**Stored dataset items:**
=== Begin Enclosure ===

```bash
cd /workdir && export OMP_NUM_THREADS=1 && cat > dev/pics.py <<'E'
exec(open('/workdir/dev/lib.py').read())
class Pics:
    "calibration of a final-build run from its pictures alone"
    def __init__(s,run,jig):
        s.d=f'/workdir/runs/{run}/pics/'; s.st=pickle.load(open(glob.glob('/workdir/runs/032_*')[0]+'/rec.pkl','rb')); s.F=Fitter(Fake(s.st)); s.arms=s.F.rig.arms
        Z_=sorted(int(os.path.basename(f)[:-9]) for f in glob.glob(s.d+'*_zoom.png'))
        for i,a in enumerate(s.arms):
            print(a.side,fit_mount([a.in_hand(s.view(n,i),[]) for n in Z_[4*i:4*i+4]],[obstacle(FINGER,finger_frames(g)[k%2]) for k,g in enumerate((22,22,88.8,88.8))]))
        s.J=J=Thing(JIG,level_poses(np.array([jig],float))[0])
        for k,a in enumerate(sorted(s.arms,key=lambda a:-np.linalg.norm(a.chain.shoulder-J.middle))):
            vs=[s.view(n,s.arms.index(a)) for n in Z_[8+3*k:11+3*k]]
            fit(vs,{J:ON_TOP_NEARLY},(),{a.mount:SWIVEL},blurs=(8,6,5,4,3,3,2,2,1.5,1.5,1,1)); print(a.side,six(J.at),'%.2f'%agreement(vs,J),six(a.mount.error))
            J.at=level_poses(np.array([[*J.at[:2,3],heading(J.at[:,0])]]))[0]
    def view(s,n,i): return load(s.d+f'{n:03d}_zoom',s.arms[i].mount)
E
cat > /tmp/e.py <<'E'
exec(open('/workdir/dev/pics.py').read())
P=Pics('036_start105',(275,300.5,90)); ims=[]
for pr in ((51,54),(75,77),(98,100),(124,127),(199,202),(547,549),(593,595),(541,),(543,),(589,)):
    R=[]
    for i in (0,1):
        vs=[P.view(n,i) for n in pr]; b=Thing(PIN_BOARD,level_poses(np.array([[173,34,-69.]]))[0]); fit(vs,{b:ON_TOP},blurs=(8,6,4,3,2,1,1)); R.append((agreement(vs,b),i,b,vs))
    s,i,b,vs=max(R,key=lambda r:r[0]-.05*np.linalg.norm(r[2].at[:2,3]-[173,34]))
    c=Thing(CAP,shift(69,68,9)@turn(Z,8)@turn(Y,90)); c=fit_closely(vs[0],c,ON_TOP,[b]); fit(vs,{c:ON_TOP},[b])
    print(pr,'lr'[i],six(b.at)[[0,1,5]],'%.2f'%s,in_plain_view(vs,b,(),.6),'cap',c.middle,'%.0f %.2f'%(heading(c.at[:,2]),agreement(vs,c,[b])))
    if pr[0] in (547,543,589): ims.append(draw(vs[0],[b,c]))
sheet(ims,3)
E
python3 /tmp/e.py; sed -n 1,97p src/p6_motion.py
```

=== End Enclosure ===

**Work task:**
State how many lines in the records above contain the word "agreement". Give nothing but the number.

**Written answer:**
3